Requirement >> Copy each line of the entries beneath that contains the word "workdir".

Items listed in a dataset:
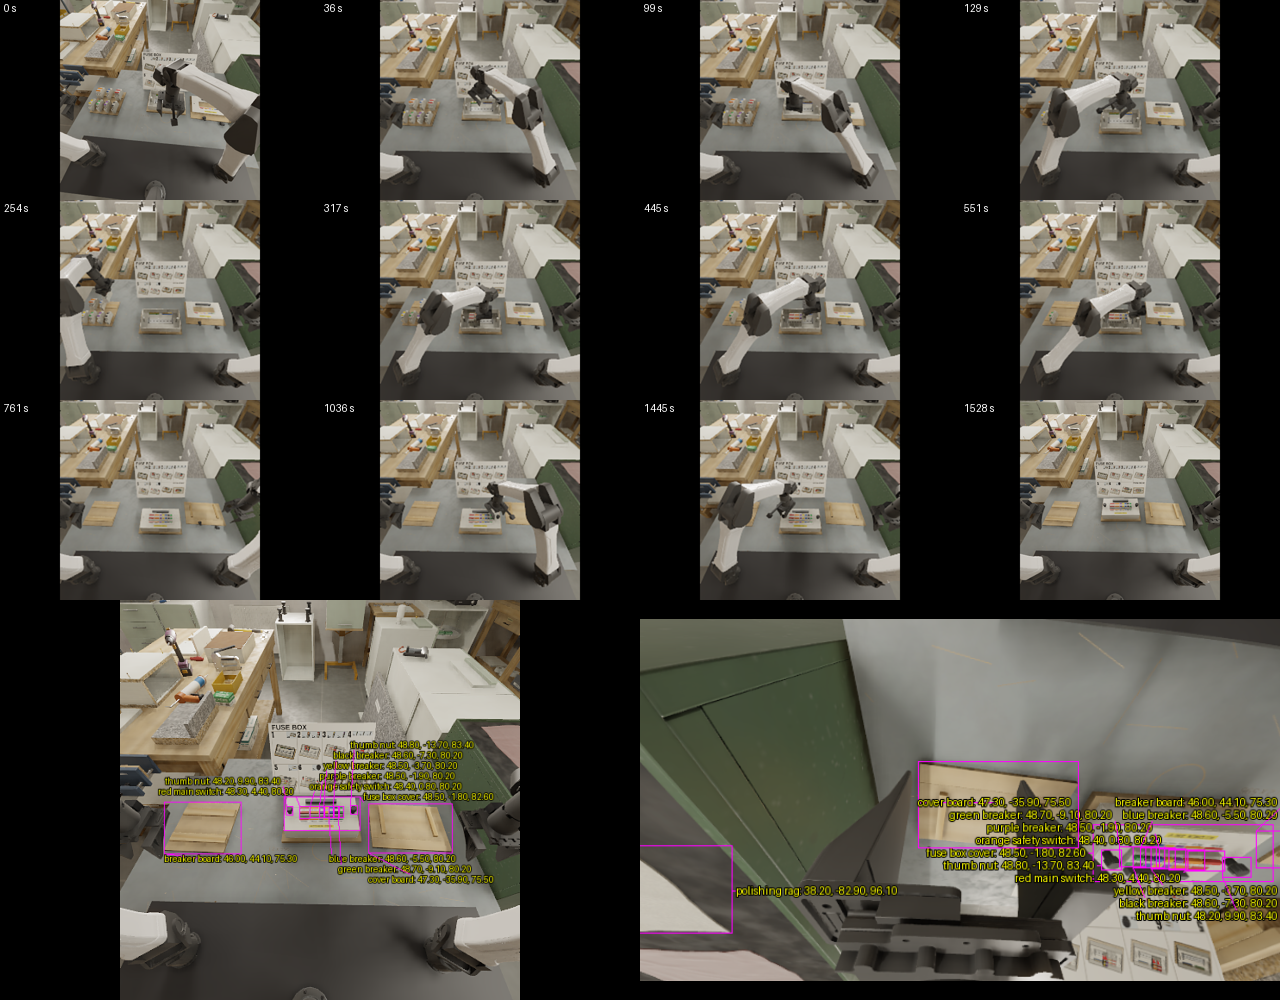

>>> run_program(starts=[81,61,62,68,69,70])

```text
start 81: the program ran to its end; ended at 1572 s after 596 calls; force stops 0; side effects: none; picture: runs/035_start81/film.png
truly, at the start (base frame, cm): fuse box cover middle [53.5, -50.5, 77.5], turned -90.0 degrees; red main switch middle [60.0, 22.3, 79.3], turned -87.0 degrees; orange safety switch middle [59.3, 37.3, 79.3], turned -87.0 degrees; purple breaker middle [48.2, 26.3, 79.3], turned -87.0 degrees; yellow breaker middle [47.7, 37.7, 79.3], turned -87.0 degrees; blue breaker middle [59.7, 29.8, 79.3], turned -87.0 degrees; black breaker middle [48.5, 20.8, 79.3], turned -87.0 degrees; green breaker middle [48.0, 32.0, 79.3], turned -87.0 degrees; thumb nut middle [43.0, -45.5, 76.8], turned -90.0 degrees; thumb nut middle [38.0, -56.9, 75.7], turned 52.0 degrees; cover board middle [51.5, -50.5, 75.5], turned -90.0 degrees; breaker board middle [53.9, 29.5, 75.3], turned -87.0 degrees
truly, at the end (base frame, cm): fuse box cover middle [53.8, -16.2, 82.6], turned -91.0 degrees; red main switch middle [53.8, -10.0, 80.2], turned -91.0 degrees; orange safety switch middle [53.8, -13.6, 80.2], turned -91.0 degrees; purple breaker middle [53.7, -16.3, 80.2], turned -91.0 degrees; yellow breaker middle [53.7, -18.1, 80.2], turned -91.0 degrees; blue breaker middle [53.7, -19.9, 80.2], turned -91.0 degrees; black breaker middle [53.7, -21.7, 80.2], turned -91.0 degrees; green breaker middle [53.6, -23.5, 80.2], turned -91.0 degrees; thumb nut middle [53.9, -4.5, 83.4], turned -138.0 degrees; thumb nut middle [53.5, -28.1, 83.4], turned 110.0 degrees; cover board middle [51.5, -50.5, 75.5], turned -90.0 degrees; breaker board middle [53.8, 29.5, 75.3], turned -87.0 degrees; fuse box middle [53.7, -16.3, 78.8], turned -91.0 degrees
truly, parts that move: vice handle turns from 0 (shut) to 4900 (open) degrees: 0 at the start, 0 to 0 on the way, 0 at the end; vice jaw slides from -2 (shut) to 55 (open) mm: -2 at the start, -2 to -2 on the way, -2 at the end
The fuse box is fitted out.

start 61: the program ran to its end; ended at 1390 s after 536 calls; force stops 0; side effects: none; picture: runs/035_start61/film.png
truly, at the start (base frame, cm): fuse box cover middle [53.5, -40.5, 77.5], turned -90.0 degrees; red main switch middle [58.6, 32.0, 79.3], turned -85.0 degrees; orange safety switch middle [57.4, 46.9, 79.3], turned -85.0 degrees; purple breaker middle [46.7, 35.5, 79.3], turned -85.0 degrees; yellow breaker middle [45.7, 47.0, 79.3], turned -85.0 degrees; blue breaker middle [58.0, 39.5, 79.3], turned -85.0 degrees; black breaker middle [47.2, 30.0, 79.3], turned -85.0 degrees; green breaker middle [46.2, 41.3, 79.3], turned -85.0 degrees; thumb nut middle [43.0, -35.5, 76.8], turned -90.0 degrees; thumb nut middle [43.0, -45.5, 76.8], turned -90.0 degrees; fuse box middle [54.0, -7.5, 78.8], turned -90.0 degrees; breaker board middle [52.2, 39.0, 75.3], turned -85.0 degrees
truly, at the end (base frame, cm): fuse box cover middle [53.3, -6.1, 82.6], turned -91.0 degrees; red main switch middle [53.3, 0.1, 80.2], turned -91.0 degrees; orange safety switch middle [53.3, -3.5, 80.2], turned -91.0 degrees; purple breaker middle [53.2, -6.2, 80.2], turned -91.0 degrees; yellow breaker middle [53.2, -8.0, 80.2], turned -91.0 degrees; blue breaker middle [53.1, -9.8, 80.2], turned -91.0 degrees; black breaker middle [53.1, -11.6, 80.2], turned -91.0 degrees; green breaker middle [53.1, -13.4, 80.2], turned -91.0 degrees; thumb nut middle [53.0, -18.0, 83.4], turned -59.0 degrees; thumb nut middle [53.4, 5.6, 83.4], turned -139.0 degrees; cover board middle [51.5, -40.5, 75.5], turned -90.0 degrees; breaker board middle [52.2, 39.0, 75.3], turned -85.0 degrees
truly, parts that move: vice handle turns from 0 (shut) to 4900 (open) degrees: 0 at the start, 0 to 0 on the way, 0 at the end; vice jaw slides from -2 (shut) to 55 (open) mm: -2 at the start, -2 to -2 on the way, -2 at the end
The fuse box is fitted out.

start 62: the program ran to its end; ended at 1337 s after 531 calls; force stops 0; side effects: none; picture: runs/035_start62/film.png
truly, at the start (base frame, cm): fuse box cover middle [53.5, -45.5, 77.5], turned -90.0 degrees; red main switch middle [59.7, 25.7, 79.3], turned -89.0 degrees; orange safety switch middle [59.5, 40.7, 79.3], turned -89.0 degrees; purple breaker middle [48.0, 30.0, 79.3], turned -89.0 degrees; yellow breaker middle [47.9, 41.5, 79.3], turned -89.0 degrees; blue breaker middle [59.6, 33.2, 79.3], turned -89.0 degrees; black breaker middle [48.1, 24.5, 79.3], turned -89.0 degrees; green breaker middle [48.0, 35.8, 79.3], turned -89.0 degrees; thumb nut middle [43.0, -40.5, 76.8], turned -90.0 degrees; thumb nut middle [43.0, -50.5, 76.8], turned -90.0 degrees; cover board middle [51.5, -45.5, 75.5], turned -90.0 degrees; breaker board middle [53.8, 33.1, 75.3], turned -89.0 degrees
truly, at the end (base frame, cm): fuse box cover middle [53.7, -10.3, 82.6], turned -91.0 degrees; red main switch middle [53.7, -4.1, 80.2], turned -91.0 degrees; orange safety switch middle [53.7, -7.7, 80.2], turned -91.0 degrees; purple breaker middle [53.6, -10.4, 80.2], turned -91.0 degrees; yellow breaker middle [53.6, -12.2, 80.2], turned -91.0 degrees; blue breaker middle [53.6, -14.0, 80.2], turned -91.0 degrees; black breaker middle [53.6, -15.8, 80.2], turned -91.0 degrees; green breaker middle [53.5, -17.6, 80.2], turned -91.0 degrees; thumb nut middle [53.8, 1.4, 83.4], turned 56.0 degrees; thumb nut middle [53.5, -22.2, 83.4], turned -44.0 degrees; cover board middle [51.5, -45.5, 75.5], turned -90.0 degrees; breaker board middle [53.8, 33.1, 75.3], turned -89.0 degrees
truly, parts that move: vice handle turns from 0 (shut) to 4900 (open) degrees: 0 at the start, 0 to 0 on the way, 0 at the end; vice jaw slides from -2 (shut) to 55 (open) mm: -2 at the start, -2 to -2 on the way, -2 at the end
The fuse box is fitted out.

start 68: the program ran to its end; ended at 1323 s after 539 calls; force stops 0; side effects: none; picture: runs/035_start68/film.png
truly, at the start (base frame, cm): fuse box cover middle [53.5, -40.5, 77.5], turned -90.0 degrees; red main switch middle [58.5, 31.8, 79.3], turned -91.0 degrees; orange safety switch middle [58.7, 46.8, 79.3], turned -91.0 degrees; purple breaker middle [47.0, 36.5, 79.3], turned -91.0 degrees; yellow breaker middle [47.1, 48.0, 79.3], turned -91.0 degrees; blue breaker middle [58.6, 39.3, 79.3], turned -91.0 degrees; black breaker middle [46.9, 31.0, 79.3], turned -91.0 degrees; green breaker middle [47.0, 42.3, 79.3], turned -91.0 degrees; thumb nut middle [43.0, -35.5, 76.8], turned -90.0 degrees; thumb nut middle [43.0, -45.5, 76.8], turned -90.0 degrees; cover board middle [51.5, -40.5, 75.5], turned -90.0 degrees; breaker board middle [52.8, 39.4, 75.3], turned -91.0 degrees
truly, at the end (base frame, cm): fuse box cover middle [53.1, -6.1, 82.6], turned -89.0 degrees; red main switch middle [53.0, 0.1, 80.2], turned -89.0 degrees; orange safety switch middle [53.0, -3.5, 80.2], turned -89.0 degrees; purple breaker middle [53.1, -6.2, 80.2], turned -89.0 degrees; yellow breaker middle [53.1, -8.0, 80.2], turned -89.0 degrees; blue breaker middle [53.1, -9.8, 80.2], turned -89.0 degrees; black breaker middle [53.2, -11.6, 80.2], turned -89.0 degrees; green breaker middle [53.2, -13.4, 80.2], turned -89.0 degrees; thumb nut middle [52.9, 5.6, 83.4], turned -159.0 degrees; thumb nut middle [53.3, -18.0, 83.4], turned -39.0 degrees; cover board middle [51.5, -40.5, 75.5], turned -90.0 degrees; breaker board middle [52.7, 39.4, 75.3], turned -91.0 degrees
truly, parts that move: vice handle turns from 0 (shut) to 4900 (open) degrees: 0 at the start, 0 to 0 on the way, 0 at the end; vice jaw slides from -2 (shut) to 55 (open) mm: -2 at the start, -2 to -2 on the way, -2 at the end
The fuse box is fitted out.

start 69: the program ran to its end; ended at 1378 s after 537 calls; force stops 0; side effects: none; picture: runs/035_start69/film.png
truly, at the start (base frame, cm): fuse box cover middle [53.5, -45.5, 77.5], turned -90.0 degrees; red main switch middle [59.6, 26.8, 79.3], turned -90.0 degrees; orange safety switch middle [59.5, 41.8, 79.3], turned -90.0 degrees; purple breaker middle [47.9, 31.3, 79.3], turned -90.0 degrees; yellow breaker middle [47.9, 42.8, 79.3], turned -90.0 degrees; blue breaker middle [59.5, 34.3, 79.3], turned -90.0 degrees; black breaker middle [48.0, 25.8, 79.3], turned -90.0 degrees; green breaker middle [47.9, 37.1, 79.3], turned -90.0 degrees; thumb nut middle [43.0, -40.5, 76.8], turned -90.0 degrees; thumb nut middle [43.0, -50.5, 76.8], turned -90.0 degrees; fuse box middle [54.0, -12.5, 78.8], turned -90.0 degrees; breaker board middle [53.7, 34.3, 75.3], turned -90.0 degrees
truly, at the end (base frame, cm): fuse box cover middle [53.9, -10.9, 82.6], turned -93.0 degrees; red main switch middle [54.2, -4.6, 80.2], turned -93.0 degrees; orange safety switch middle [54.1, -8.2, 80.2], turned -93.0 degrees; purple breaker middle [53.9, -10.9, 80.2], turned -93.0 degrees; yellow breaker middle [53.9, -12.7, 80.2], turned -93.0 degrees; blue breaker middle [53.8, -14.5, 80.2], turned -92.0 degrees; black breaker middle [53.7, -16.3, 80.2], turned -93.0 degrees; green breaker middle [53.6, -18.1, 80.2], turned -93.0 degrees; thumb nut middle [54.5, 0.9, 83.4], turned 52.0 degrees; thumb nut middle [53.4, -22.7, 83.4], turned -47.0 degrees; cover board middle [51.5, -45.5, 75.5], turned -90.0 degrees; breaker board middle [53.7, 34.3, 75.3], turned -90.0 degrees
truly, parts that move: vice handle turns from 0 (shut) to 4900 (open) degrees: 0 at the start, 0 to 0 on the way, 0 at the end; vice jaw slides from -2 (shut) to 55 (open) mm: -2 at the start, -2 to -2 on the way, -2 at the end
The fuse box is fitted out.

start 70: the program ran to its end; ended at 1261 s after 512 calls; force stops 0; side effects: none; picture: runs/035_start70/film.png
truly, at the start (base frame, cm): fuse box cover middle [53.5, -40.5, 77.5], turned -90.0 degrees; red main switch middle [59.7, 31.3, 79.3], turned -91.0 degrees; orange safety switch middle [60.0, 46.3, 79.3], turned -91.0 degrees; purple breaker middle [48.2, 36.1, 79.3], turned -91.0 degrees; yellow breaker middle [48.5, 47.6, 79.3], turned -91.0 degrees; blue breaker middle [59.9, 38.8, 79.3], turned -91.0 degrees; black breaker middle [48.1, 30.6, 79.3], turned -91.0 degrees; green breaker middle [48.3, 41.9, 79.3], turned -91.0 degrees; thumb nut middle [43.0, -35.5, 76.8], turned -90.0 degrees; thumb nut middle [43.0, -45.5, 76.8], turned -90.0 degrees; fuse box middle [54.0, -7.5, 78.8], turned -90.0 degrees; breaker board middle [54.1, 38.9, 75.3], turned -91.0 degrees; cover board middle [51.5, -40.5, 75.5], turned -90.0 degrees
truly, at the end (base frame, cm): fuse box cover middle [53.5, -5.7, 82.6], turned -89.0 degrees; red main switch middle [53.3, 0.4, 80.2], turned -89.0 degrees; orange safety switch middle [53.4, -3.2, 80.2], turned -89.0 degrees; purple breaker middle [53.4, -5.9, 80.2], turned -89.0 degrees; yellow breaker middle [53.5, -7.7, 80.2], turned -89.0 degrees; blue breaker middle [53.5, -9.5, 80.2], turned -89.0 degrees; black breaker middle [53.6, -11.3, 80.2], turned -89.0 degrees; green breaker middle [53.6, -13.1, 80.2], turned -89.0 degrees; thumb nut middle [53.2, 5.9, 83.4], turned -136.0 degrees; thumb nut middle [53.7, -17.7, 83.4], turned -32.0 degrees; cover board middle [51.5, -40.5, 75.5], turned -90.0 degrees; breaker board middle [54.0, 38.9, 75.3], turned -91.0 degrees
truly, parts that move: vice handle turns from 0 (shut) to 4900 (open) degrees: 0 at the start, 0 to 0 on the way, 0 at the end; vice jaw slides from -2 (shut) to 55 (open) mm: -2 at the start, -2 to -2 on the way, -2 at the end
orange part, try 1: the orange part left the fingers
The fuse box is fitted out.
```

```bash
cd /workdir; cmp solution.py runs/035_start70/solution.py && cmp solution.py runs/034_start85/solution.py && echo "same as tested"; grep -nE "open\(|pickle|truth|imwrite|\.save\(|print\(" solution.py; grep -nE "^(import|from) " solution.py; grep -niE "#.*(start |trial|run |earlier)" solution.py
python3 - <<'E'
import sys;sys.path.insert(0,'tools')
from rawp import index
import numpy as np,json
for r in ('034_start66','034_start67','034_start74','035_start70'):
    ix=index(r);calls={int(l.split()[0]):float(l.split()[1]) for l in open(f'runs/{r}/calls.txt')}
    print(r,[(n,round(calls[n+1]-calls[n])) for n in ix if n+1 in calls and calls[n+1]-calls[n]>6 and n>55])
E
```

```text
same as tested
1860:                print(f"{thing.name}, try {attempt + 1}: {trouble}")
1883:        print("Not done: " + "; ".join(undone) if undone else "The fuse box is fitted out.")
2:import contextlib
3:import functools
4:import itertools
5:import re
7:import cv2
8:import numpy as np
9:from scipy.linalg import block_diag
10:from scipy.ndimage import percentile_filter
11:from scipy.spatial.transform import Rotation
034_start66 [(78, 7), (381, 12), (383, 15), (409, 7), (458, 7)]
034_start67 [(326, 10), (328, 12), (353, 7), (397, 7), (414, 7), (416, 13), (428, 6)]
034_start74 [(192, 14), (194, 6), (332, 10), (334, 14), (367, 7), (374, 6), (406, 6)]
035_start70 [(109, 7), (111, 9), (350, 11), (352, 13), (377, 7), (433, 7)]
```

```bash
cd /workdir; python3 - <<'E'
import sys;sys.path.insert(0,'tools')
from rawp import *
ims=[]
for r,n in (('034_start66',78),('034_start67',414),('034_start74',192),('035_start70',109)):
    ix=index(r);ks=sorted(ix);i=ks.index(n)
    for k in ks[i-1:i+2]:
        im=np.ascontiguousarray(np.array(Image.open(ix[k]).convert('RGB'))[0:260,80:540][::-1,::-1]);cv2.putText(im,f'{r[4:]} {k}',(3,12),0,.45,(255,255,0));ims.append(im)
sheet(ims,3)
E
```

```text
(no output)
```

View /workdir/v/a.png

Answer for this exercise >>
cd /workdir; cmp solution.py runs/035_start70/solution.py && cmp solution.py runs/034_start85/solution.py && echo "same as tested"; grep -nE "open\(|pickle|truth|imwrite|\.save\(|print\(" solution.py; grep -nE "^(import|from) " solution.py; grep -niE "#.*(start |trial|run |earlier)" solution.py
cd /workdir; python3 - <<'E'
View /workdir/v/a.png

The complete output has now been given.